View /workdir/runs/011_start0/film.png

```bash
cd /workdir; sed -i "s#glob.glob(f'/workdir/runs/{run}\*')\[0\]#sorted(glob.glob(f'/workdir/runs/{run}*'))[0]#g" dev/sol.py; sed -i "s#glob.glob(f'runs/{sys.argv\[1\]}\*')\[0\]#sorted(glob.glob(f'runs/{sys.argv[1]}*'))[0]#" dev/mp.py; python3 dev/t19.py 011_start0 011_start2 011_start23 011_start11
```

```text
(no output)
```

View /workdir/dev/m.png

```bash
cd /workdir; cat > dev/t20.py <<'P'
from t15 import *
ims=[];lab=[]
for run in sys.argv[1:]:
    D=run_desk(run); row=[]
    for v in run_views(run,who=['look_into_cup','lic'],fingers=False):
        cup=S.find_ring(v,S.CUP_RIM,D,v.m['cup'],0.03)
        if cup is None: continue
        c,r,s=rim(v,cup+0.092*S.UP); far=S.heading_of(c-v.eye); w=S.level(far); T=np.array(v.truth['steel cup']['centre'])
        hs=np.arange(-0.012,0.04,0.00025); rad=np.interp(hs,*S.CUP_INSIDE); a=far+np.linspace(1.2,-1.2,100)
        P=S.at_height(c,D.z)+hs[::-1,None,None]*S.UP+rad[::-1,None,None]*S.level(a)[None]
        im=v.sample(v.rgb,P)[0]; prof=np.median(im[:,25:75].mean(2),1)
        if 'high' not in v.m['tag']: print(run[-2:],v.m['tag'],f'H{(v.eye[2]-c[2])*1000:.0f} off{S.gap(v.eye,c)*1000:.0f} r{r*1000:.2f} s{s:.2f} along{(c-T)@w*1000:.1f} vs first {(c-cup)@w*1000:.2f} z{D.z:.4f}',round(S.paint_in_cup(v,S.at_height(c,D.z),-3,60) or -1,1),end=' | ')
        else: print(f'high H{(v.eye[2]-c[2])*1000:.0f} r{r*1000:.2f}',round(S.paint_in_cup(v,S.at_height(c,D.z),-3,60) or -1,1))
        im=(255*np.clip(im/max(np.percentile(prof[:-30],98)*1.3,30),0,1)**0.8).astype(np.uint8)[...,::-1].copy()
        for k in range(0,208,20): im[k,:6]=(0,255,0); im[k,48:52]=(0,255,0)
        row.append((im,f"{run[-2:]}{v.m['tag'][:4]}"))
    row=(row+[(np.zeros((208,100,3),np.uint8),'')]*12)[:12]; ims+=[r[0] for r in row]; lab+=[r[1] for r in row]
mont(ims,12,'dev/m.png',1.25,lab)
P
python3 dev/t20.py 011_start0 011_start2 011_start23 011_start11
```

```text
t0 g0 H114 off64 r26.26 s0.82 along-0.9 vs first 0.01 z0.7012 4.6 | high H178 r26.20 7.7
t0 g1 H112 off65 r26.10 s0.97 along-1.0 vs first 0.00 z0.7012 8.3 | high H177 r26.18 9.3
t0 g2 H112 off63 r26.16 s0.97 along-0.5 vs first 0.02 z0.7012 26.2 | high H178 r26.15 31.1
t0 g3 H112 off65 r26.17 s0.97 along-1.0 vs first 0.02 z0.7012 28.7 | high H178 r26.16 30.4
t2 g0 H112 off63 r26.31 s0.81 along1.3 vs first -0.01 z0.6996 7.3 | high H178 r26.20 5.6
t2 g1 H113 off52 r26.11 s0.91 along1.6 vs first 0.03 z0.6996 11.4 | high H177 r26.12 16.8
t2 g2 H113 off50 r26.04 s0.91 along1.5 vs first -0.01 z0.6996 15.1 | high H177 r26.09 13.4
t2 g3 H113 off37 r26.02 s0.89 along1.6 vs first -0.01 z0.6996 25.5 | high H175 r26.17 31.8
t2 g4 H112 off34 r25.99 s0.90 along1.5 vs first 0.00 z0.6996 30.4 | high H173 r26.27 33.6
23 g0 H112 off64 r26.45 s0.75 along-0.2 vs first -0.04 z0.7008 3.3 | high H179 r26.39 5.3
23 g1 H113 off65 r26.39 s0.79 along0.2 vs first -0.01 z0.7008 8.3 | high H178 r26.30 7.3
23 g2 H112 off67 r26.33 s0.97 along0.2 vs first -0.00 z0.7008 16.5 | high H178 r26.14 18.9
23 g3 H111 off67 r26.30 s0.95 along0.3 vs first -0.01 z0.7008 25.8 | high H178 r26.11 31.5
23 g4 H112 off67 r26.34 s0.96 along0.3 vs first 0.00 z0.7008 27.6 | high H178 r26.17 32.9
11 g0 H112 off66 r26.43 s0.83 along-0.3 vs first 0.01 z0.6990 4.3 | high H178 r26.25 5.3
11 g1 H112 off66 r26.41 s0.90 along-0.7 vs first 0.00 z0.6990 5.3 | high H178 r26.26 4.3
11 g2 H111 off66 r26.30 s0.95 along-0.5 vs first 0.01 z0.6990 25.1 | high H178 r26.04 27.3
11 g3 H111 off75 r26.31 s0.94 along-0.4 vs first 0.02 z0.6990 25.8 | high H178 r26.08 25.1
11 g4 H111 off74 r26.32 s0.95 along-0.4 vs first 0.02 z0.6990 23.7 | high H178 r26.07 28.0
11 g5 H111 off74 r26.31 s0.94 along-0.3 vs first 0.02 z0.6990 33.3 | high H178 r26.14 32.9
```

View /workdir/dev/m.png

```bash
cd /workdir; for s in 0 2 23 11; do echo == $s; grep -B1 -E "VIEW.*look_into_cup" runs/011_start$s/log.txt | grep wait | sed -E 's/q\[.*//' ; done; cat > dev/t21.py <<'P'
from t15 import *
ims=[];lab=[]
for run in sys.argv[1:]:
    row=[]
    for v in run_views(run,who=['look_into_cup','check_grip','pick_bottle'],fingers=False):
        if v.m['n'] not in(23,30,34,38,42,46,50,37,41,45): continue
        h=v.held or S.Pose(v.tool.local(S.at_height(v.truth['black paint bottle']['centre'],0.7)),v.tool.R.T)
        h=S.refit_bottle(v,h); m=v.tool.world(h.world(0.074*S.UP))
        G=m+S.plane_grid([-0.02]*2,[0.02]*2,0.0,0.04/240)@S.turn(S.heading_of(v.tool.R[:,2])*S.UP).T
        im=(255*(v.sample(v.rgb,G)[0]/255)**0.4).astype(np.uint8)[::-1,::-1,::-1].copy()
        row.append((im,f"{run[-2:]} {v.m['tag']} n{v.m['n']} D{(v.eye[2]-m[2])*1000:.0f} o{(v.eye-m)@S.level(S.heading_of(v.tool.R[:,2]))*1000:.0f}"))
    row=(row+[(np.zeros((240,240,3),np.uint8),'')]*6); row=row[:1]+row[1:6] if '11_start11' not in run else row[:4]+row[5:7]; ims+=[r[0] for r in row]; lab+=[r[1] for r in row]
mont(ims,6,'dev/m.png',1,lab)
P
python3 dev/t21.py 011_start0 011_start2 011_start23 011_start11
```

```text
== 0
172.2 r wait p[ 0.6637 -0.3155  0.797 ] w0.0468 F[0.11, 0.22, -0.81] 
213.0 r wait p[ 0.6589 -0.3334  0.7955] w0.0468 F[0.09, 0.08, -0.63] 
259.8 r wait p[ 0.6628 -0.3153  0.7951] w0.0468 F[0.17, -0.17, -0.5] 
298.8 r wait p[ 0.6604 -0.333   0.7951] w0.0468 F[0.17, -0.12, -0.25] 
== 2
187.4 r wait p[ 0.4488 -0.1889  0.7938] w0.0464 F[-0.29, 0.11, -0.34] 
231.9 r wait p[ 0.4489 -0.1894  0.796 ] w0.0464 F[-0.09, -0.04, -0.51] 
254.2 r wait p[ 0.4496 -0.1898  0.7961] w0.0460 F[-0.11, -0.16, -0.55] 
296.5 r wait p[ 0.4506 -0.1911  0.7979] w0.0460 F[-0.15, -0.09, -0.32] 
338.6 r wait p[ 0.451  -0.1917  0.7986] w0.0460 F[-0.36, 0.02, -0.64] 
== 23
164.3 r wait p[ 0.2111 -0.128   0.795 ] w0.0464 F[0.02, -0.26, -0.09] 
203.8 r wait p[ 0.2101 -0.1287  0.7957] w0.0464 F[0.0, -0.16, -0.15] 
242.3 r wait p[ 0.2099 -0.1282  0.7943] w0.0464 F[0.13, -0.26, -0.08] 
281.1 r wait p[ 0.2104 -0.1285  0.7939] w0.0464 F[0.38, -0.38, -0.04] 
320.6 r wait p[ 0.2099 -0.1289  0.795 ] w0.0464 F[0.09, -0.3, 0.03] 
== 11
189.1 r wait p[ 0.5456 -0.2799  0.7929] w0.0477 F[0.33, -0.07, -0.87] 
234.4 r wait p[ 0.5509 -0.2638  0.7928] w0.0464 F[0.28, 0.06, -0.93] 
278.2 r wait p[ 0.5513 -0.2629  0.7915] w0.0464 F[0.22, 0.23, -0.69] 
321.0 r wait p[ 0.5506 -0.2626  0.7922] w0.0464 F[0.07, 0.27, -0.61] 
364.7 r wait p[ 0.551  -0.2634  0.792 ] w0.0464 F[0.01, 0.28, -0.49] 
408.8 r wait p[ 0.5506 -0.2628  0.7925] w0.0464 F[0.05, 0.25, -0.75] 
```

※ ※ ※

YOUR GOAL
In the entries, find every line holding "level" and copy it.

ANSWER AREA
        c,r,s=rim(v,cup+0.092*S.UP); far=S.heading_of(c-v.eye); w=S.level(far); T=np.array(v.truth['steel cup']['centre'])
        P=S.at_height(c,D.z)+hs[::-1,None,None]*S.UP+rad[::-1,None,None]*S.level(a)[None]
        row.append((im,f"{run[-2:]} {v.m['tag']} n{v.m['n']} D{(v.eye[2]-m[2])*1000:.0f} o{(v.eye-m)@S.level(S.heading_of(v.tool.R[:,2]))*1000:.0f}"))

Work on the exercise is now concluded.